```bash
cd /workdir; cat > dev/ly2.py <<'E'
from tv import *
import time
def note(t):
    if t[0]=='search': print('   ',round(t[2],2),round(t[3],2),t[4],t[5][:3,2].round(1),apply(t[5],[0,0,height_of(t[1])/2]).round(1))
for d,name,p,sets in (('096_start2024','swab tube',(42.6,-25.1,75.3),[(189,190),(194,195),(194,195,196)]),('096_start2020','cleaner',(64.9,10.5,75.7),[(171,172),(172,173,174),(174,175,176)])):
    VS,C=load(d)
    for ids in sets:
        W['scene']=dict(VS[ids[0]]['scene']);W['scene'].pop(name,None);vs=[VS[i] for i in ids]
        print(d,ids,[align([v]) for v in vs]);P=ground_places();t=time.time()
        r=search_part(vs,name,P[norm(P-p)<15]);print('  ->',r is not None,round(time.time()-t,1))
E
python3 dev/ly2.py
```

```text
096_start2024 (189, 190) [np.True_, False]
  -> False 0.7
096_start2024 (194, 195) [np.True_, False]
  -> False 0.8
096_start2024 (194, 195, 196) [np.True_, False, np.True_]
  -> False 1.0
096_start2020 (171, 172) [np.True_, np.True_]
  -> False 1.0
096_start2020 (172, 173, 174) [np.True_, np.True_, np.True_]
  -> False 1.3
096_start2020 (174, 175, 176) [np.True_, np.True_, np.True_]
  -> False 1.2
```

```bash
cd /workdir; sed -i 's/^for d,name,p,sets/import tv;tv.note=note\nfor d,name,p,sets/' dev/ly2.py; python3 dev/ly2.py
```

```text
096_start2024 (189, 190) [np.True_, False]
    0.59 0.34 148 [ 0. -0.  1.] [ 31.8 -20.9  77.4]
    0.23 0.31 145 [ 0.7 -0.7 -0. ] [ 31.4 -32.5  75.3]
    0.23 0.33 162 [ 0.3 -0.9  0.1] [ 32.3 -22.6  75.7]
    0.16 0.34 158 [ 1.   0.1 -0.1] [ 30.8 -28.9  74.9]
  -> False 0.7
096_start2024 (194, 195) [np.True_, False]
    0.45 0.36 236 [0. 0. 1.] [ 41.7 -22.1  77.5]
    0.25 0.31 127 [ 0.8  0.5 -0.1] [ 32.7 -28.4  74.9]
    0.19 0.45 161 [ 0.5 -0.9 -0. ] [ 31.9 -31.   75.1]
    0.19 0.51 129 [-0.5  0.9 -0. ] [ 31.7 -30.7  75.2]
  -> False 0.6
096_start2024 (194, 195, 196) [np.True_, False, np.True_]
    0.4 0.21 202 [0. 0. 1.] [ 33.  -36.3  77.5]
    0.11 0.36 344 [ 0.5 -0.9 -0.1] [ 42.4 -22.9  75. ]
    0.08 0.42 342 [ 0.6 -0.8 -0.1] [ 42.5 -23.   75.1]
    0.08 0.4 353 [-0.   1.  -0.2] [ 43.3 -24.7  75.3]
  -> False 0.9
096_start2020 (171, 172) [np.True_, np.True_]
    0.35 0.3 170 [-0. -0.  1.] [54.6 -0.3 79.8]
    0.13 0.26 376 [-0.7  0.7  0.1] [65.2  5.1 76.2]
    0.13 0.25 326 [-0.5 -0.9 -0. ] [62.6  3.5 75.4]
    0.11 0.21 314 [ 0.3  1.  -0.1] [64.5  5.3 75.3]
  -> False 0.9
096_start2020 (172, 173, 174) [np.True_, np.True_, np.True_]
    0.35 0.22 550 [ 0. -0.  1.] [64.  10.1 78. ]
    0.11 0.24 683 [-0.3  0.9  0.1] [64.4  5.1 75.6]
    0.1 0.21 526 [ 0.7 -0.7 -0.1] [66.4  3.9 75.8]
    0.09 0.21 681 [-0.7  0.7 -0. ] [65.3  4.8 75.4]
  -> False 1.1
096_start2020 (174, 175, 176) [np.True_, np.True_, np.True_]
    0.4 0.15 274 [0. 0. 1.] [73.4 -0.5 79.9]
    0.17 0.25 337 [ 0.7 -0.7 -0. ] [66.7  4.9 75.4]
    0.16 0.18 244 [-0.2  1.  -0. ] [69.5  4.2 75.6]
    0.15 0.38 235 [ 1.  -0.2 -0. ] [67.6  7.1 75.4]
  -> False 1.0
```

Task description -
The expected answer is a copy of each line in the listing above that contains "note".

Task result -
def note(t):
cd /workdir; sed -i 's/^for d,name,p,sets/import tv;tv.note=note\nfor d,name,p,sets/' dev/ly2.py; python3 dev/ly2.py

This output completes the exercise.